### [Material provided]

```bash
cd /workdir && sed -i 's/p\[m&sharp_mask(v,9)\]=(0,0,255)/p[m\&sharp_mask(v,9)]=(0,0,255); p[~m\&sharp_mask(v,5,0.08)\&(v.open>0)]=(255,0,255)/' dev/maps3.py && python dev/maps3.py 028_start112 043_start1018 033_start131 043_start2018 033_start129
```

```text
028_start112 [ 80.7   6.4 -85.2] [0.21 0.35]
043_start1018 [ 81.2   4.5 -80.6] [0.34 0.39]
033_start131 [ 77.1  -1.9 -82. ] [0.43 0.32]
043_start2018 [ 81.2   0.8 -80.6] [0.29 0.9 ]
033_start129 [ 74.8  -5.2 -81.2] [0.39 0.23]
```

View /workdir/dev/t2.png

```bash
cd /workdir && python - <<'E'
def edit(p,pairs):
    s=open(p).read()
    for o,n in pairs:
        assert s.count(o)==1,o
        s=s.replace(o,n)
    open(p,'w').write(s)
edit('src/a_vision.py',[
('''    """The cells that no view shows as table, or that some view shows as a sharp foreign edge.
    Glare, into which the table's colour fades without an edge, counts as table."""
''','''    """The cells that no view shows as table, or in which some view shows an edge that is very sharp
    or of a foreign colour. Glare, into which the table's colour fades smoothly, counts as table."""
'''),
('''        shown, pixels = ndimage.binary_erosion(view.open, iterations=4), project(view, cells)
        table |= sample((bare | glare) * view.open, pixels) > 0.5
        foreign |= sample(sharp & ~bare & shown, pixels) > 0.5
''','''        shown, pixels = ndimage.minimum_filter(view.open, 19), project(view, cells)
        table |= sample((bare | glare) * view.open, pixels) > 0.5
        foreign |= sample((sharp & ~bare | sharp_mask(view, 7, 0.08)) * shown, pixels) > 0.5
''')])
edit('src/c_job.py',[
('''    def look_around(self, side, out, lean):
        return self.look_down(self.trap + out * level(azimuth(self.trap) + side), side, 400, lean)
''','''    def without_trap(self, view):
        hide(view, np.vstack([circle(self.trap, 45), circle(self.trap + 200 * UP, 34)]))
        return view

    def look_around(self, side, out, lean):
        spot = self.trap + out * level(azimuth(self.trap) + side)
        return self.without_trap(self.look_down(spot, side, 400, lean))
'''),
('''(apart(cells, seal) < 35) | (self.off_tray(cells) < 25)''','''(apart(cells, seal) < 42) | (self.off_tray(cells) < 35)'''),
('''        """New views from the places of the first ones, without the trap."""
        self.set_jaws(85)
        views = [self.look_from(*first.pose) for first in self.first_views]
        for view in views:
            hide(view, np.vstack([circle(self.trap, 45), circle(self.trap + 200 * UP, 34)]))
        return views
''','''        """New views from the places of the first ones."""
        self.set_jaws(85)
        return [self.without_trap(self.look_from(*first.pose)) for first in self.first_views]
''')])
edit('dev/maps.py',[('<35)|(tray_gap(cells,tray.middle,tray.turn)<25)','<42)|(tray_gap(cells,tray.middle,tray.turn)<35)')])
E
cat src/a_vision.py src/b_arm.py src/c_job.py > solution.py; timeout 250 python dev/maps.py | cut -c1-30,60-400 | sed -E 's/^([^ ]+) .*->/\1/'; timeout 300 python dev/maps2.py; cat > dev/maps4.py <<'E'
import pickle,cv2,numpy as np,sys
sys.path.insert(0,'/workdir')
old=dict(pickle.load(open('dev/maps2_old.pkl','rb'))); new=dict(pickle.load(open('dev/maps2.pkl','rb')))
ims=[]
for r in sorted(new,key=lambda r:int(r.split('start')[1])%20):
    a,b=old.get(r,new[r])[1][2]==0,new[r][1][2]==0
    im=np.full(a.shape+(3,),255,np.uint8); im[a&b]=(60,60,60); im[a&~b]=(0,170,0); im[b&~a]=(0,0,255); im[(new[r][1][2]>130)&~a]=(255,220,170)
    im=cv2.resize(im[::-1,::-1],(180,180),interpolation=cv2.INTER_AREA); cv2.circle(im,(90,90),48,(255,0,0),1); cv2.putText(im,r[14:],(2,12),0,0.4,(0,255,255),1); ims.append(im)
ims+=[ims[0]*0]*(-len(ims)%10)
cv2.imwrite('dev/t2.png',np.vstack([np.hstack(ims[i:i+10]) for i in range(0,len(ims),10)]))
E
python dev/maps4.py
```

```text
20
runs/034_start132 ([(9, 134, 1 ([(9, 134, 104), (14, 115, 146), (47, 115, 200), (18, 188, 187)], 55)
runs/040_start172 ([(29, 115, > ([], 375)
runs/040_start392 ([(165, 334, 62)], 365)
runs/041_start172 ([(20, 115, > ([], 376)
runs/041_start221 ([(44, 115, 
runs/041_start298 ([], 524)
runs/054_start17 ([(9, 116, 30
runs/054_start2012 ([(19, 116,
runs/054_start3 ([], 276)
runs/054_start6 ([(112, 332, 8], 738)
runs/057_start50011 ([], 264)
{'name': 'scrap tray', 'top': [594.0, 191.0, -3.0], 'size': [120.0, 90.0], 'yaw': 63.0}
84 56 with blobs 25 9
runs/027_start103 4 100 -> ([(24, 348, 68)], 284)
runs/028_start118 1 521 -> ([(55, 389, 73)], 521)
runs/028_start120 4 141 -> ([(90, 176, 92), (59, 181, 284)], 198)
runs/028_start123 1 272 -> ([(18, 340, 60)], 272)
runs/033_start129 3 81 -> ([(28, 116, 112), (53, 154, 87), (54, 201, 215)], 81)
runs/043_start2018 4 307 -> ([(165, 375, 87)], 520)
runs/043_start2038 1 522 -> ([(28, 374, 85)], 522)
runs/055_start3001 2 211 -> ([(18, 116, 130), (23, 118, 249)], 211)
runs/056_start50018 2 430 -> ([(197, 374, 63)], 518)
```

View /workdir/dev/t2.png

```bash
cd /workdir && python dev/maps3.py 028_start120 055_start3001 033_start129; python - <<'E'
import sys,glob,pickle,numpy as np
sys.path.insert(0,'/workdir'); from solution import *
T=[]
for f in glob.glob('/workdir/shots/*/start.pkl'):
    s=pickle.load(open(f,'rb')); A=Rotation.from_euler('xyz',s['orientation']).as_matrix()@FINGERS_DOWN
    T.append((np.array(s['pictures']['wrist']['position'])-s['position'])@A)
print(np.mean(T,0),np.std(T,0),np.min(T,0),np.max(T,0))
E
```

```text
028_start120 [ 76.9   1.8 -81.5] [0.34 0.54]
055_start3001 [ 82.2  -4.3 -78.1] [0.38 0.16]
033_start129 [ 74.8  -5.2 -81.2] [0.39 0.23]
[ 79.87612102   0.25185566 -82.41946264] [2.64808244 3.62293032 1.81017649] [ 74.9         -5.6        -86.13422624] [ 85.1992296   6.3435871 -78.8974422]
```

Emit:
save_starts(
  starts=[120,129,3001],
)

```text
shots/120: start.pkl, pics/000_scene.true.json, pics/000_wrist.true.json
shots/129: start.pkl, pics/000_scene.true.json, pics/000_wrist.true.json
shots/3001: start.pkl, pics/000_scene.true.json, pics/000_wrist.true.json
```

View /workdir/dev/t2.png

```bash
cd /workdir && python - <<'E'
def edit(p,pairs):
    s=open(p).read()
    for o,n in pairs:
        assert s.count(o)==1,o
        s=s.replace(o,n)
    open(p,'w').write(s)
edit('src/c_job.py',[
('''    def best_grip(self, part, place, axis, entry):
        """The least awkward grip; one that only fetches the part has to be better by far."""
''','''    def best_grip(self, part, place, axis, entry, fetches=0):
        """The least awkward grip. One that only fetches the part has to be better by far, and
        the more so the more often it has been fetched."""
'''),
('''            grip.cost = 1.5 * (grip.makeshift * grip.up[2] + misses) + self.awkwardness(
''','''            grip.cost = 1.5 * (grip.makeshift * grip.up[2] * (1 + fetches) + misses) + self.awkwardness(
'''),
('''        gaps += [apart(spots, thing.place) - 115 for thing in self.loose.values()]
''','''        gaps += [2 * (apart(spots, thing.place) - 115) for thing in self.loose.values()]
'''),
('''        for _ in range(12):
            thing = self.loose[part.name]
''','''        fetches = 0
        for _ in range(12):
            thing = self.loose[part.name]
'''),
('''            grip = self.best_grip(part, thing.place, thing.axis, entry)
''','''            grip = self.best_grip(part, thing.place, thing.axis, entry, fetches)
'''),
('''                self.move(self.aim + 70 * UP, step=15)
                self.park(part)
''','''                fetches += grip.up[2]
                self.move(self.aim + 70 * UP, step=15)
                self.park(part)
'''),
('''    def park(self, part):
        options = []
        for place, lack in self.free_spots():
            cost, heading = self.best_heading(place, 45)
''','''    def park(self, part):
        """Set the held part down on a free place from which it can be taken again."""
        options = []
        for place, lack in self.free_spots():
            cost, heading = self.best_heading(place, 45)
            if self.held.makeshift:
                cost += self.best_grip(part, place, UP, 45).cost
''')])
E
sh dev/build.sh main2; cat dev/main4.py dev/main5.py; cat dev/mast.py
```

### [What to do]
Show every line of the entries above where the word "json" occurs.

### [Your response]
shots/120: start.pkl, pics/000_scene.true.json, pics/000_wrist.true.json
shots/129: start.pkl, pics/000_scene.true.json, pics/000_wrist.true.json
shots/3001: start.pkl, pics/000_scene.true.json, pics/000_wrist.true.json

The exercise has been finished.